“Right.”
She sat up, stretched, and he swore he saw the wolf in the gesture.
When she stood, he remained where he was, blocking her.
“Repeat. Problem?”
“No. I forget you’re short.”
“I’m not short. I’m average. You’re taller than average.”
“You’re short,” he said flatly, and moved aside. “I’ll give this another hour, then I have to move, get some air.”
“I hear that. I wonder who’s in charge of lunch.”
“You’re hungry again?”
“It’s the cycle. It keeps the metabolism on a slow burn. Anyway, another hour or so and we should be able to finish the journal. Did you read any more while I took ten?”
“No.”
“So, I’ll bet you twenty he bangs the goddess. Or she bangs him. I’ve got a feeling she’ll take the lead there.”
Doyle thought of the prissy purple prose. “I’ll wager that. She can do better.”
He picked up the book; she went back to taking notes.
At the end of the hour, Riley held out her hand, palm up. “Pay me.”
“He could’ve been lying.
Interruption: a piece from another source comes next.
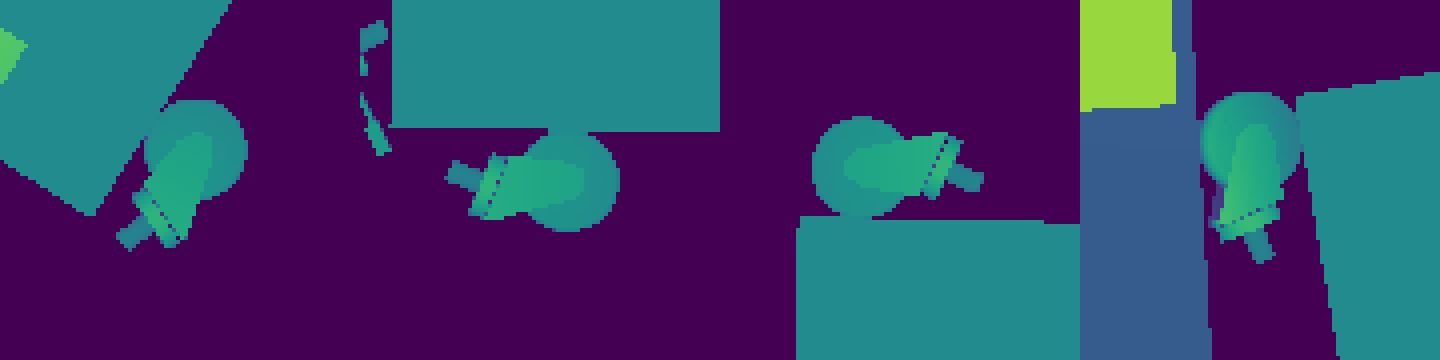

I nailed the moon goddess in the castle on the hill.”
“Pay up.”
Resigned, Doyle dug twenty out of his pocket.
“If we had more journals, I’d go double or nothing the sister goddesses did their own bouncing during the celebration.” Riley stuffed the bill in her pocket. “It follows. We started there, too, on the island. Our bloodlines. It all started there. And more than a millennium later—by my surmise—we’re working our way back there. We’re able to do that because of that bloodline, because each of us has something more, a kind of gift.”
“I was cursed. It wasn’t a gift.”
“I’m sorry.” Sympathy and briskness mixed in her tone. “I’m s
orry for what happened to your brother, and to you. But putting the emotion of it aside, that aspect of you, the curse of immortality is part of the whole. Every one of us brings something special to the table, and together it makes the meal.”
His face, his eyes hardened and chilled. His voice flashed, iced fire. “You’re saying that my brother was meant to die so I could be cursed?”
She might have answered temper with temper if she hadn’t clearly heard the guilt and grief tangled in it. “I’m not, and there’s no point getting pissed. I’m saying that even if you’d saved him, you’d have been cursed. If the witch had never lured him, there would have been some other connection, altercation. You said yourself you’d searched for Nerezza, for the stars, for hundreds of years. No luck. But you hook up with us, and in a couple months we have two of the stars, and we’ve kicked her ass twice. It was always going to be up to us.”
“And what was he then, my brother, in your surmising? No more than a pawn to lure the knight?”
“He was your brother.” Her tone rolled over the keen edge of his. She didn’t flinch from it. “Why something evil chose him is impossible to say. I’m saying something else chose you, and the rest of us. The journal, for me, adds more weight to that.”
Though she kept her eyes level with the barely banked fury in his, she paused a moment. Now her tone gentled a little. “I’m the last one who’d ever devalue the bond of family. It’s everything. I’m just trying to get a sense of the really big picture, and logic the crap out of it to try to move us forward.”
“Logic’s the least of it though, isn’t it?” He rose again. “I need the air.”
After he strode out, she hissed out a breath. “I’m a freaking scientist,” she uttered in frustration, then picked up her notes and went out to find Sasha—and lunch.
Since everyone appeared to have scattered, she made her way to the kitchen, hunted up the makings for a sandwich.